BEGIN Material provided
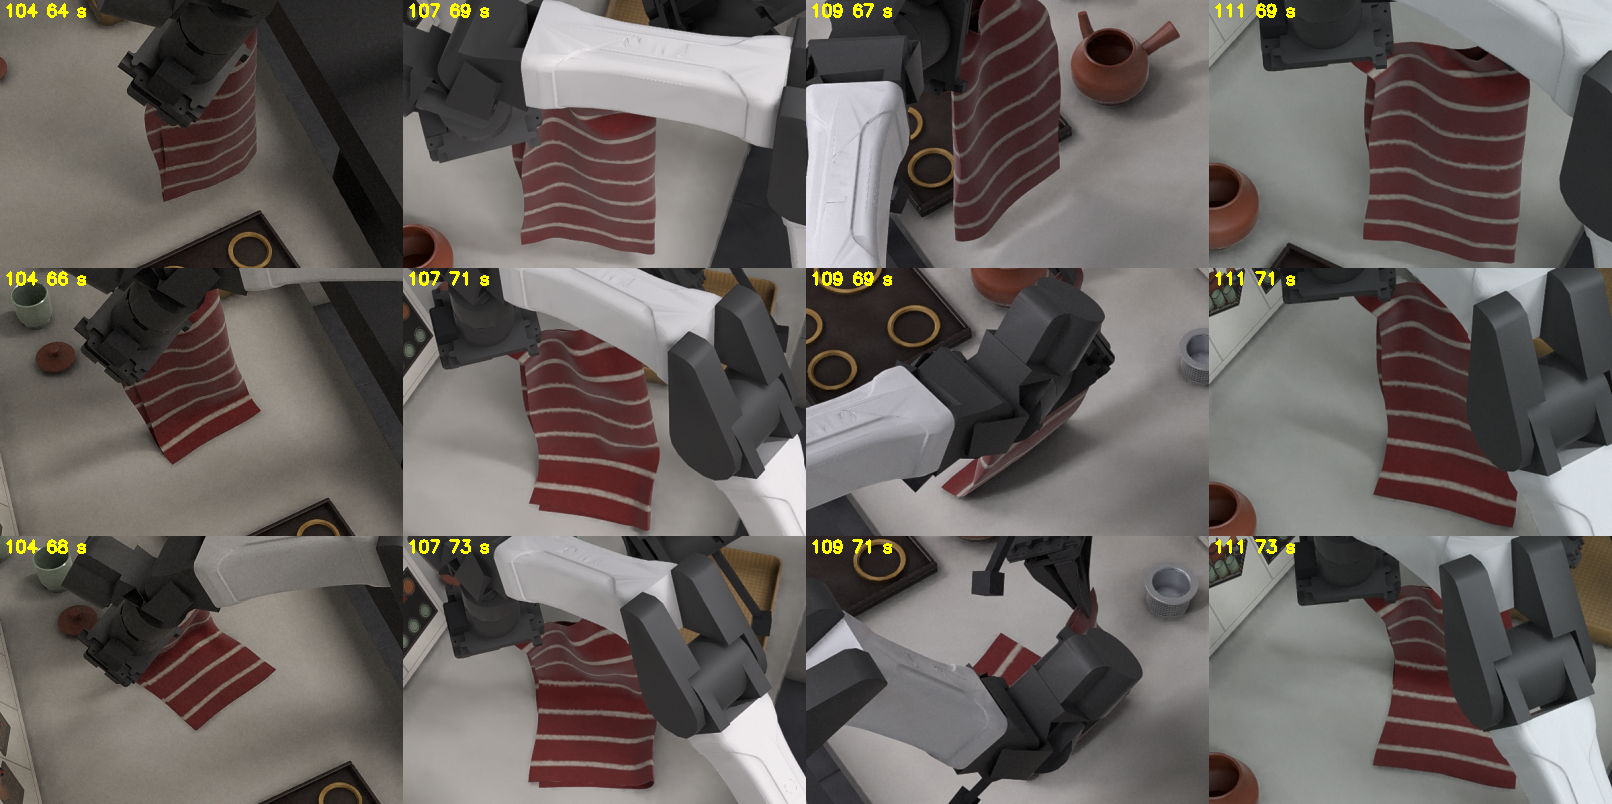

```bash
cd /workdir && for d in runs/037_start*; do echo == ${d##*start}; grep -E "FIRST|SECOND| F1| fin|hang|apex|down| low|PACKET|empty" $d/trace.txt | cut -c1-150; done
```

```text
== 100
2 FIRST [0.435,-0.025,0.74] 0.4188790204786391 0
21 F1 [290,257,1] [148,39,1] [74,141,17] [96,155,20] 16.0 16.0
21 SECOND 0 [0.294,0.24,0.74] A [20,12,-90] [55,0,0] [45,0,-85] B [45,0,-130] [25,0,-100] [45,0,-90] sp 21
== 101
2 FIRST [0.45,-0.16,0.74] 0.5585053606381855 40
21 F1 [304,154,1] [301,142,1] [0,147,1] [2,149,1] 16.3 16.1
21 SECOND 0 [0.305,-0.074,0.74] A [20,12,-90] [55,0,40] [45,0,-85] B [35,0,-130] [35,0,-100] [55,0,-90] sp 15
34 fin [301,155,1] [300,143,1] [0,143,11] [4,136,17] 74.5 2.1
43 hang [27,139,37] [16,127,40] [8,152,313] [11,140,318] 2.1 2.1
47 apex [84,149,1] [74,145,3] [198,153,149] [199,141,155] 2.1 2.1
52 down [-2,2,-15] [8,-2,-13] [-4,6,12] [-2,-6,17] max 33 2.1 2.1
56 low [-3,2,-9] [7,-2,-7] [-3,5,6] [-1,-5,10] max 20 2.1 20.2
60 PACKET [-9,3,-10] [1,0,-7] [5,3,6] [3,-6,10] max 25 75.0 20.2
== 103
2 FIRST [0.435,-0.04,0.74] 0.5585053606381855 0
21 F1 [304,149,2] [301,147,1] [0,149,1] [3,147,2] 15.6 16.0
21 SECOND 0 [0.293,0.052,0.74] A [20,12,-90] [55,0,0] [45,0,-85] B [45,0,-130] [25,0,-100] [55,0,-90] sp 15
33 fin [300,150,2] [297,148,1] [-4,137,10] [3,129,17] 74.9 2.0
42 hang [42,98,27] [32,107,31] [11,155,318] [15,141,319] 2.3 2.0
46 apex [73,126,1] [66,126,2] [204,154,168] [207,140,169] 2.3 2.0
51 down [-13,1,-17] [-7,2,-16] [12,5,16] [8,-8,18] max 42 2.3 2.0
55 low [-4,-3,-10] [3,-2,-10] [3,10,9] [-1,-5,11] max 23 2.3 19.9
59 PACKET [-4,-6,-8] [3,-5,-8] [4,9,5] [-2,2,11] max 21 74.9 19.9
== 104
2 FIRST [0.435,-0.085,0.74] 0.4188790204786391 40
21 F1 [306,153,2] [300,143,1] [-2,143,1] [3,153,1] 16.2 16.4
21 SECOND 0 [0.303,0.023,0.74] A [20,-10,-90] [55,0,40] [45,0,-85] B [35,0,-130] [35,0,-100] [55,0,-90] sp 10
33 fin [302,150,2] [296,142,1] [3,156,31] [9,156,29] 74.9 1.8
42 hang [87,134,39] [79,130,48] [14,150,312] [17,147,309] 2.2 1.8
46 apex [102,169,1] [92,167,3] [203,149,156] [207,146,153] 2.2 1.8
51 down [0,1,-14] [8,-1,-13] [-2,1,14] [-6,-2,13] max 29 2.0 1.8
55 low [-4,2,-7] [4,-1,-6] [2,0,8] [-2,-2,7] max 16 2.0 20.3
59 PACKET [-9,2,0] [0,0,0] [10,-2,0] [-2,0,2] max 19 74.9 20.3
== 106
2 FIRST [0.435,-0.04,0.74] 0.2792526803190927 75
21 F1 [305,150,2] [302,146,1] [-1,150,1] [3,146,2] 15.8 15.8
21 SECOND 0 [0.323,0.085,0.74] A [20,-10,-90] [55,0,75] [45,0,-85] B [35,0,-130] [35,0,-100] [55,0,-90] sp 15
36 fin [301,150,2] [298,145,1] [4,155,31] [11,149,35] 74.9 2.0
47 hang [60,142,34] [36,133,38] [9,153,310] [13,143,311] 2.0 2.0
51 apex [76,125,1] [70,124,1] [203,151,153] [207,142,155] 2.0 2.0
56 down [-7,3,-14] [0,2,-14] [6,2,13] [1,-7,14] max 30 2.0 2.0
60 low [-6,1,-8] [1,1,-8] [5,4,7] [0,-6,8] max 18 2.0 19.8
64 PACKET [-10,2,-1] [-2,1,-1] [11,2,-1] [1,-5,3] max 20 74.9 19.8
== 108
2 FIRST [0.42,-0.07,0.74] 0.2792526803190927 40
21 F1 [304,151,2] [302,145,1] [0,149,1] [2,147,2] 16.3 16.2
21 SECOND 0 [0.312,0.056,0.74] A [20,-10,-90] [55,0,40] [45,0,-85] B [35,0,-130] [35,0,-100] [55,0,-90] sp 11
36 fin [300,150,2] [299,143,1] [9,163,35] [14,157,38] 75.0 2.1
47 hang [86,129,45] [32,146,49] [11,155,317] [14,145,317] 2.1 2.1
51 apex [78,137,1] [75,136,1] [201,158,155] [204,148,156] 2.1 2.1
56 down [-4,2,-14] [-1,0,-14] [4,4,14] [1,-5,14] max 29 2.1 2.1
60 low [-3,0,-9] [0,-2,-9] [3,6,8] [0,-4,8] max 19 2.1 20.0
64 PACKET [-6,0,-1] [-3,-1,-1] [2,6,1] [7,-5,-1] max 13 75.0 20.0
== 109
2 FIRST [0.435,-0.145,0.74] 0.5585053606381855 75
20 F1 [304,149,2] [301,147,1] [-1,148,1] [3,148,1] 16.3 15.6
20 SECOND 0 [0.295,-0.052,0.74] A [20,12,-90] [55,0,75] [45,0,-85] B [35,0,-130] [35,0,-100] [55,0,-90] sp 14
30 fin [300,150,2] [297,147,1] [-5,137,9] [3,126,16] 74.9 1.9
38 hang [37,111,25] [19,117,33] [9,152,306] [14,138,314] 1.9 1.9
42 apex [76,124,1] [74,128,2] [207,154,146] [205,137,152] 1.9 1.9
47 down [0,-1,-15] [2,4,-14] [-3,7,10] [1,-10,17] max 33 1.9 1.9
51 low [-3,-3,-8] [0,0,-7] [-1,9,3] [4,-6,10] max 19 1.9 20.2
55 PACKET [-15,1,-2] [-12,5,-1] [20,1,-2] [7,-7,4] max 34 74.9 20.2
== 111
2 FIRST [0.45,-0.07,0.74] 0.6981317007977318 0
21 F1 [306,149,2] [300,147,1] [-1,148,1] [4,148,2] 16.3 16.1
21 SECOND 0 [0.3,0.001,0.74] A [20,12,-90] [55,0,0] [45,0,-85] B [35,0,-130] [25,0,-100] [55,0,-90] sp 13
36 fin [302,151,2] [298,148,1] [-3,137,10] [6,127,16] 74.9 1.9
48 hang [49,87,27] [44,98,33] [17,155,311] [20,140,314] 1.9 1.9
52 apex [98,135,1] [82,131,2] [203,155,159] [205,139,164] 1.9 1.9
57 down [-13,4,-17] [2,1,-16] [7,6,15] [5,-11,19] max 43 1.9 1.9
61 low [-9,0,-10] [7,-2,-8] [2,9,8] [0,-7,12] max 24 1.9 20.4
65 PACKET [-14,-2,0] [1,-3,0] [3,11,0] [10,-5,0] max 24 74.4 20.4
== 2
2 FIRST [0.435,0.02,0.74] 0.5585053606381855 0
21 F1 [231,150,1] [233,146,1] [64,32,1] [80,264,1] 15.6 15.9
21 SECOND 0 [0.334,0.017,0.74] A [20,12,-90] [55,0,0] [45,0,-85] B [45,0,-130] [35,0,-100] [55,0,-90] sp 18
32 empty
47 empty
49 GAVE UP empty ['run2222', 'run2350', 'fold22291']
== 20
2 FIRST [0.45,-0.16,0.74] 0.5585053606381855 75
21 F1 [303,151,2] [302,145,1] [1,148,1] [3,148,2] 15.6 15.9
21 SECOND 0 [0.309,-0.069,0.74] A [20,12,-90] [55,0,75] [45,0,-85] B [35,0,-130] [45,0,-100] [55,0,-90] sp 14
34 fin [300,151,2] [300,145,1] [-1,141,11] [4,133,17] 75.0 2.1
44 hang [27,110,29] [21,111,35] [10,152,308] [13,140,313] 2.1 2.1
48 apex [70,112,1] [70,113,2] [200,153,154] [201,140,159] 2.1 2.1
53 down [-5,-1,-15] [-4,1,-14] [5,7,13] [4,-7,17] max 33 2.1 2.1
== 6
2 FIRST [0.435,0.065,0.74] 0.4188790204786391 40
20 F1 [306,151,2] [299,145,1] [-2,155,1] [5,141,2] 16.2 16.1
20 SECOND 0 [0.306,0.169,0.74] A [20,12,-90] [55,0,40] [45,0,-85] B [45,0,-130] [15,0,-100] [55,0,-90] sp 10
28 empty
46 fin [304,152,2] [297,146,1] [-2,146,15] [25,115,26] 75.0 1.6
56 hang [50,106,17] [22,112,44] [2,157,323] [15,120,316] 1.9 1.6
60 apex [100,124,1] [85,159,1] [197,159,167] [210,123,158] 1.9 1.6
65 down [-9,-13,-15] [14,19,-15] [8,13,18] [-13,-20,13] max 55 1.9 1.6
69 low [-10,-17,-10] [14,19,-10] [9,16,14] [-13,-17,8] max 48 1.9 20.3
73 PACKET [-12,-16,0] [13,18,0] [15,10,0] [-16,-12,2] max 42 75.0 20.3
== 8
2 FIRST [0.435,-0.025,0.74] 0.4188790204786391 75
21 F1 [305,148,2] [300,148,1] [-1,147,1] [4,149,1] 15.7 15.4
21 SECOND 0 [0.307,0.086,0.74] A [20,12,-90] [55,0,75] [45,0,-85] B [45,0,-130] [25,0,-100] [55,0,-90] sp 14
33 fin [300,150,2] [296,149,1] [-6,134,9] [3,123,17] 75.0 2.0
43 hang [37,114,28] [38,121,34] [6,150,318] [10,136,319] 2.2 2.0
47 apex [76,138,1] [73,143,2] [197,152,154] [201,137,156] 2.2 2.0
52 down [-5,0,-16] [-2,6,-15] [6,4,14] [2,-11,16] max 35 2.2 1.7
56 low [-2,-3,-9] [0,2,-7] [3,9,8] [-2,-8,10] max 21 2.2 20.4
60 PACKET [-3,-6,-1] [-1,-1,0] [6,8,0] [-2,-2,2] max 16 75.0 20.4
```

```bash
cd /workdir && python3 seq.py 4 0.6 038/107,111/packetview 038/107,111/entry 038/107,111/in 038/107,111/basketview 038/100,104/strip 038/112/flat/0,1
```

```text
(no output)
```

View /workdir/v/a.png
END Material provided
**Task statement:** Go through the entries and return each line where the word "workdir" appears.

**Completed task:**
cd /workdir && for d in runs/037_start*; do echo == ${d##*start}; grep -E "FIRST|SECOND| F1| fin|hang|apex|down| low|PACKET|empty" $d/trace.txt | cut -c1-150; done
cd /workdir && python3 seq.py 4 0.6 038/107,111/packetview 038/107,111/entry 038/107,111/in 038/107,111/basketview 038/100,104/strip 038/112/flat/0,1
View /workdir/v/a.png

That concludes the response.